Ascott Reit, Ascendas merger to create APAC’s largest hospitality trust

Park Hotel Clarke Quay will be one of the 14 hotels in A-HTRUST's Asia-Pacific portfolio to be combined with Ascott Reit's owned properties under a CapitaLand entity

A proposed combination of Ascott Residence Trust (Ascott Reit) and Ascendas Hospitality Trust (A-HTRUST) will result in the largest hospitality trust in Asia-Pacific, and the eighth largest globally, with an asset value of S$7.6 billion (US$5.6 billion).

The combination will be effected by way of a trust scheme of arrangement, with Ascott Reit acquiring all the A-HTRUST Stapled Units. The total consideration for the combination is over S$1.2 billion, comprising S$61.8 million in cash and 902.8 million new Ascott Reit-BT Stapled Units.

Park Hotel Clarke Quay will be one of the 14 hotels in A-HTRUST’s Asia-Pacific portfolio to be combined with Ascott Reit properties under a CapitaLand entity

The transaction will bring together Ascott Reit’s global portfolio, which comprises predominantly serviced residences, and A-HTRUST’s 14 hotels in Asia-Pacific, creating an enlarged portfolio of 88 properties with more than 16,000 units in 39 cities and 15 countries across Asia-Pacific, Europe and the US.

It will also further diversify Ascott Reit’s global portfolio with foray into new gateway cities – Brisbane and Seoul.

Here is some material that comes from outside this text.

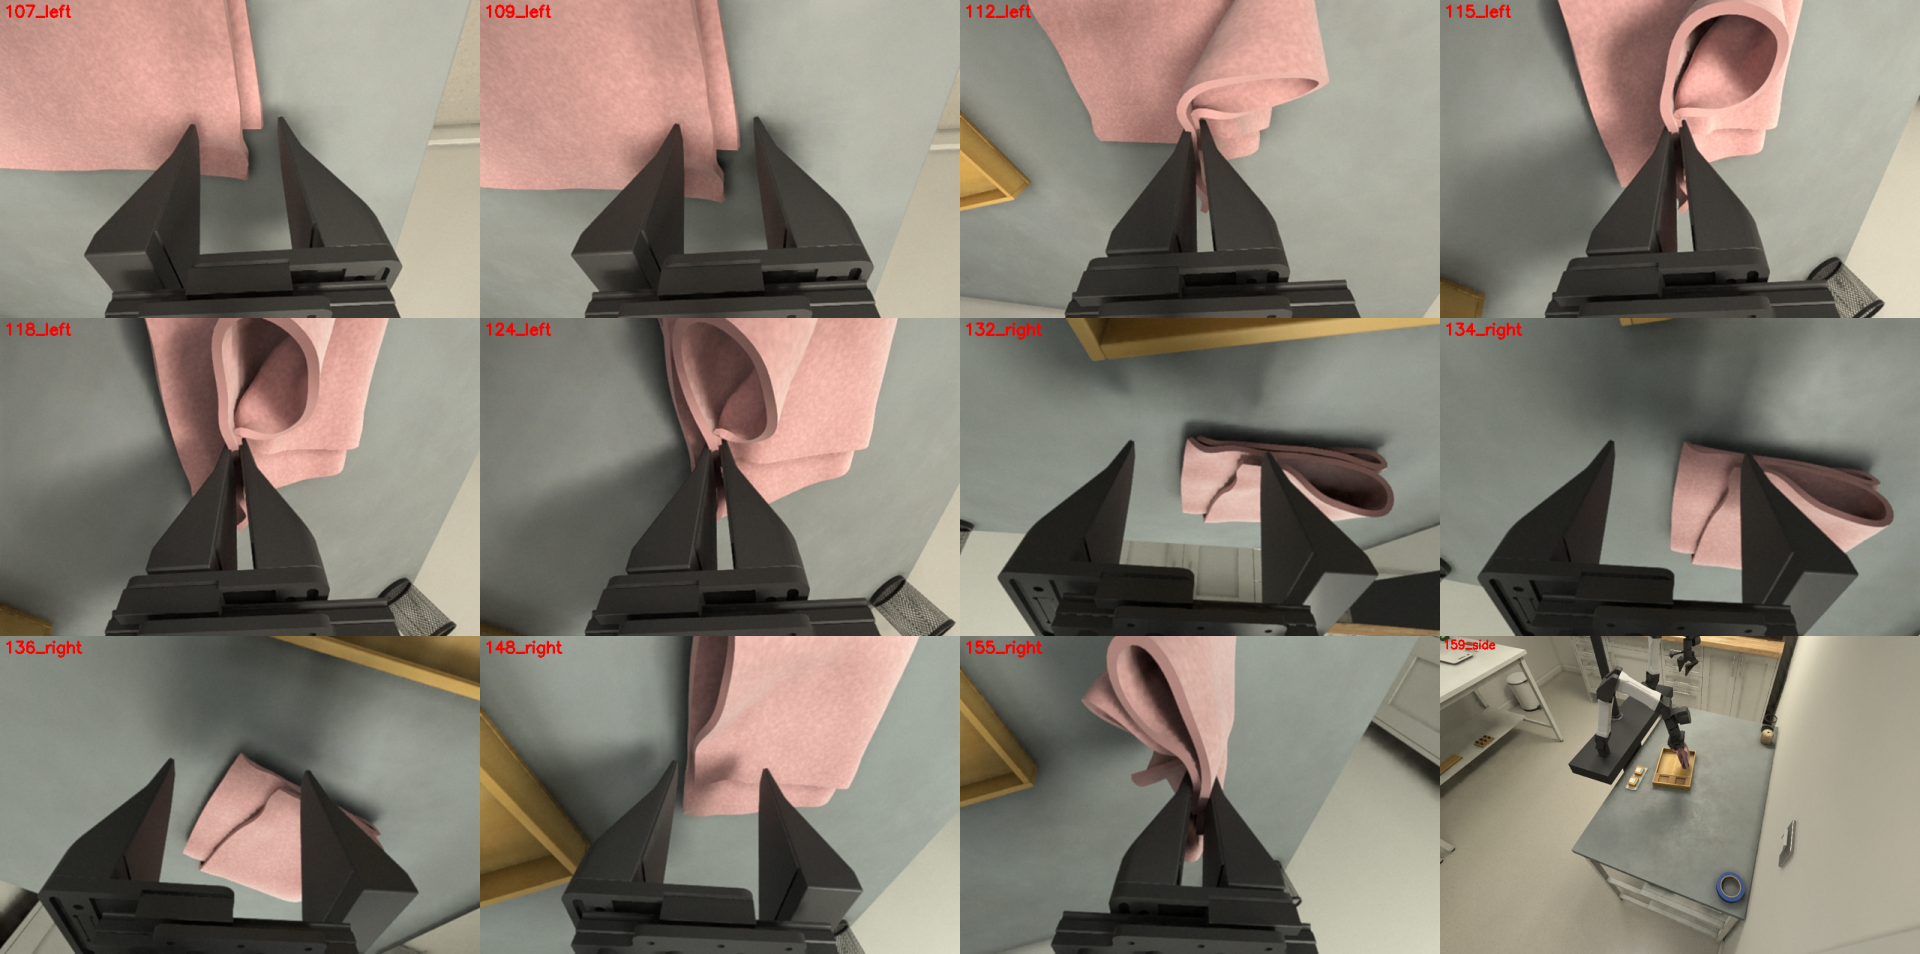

“The enlarged portfolio will be further diversified with no single country accounting for more than 20 per cent of gross profit, thereby reducing concentration risk,” commented Tan Juay Hiang, CEO of the A-HTRUST Managers.

Chia Kim Huat, lead independent director of the A-HTRUST Managers, sees CapitaLand and its lodging unit, The Ascott, as a strong sponsor for the combined entity.

For Bob Tan, Ascott Reit’s chairman, the combination is a win-win for both parties’ unitholders. “Ascott Reit as a combined entity will see our asset value grow by 33 per cent to S$7.6 billion and our distribution per unit increase by 2.5 per cent for FY2018 on a pro forma basis.”

He expects that the entity will have a higher proportion of stable income derived from master leases, balanced by growth income derived from management contracts.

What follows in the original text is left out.